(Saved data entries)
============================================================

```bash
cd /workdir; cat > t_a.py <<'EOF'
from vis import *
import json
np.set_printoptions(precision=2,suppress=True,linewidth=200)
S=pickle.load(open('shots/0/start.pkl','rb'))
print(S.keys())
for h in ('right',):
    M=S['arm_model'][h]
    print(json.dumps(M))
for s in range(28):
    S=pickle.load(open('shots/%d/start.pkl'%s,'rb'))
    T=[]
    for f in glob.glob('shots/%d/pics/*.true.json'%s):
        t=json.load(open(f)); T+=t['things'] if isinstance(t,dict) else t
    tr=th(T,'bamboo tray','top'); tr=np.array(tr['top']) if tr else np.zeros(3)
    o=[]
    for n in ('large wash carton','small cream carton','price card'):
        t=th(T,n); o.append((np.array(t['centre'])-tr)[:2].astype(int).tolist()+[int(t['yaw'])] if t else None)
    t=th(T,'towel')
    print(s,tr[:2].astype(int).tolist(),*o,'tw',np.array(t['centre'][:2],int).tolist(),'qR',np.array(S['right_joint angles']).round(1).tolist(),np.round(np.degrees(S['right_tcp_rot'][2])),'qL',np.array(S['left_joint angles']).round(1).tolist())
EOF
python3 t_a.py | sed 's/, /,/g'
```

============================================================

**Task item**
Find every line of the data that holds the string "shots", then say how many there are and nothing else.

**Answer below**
3